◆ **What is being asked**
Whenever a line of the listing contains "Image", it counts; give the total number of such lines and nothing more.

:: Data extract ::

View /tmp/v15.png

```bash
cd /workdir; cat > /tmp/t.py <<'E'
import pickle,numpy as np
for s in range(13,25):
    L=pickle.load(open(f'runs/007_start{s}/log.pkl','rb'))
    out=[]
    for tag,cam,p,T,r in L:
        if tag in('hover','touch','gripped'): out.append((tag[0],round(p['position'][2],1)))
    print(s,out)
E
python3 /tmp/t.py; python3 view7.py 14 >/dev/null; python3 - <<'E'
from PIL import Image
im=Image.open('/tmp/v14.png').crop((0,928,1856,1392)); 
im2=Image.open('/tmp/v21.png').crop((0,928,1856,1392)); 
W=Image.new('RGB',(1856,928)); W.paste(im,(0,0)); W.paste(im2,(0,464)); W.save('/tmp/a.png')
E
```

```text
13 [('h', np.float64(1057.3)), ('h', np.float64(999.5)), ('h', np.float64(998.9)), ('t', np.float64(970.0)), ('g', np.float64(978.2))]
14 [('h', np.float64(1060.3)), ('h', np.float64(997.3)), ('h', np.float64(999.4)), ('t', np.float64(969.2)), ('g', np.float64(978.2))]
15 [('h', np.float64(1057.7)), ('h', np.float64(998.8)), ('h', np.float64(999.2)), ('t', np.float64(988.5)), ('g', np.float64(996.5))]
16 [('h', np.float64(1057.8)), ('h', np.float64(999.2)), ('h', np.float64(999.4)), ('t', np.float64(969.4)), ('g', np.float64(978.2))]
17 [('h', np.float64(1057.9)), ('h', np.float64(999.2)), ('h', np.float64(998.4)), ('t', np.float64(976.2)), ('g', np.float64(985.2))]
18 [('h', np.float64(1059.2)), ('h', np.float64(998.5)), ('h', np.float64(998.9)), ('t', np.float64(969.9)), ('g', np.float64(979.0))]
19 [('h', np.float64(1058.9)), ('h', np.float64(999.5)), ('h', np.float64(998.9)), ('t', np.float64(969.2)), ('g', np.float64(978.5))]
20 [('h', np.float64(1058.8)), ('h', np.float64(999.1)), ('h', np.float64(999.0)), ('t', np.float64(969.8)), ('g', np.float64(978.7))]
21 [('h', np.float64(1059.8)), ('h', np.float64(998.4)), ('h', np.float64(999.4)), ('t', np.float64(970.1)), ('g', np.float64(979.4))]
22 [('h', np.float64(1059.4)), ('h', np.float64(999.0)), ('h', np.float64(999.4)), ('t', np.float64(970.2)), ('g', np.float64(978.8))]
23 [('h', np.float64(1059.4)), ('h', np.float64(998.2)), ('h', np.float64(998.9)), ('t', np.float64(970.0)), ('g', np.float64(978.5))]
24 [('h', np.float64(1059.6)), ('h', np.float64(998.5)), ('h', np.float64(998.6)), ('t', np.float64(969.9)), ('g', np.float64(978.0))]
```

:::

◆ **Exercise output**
4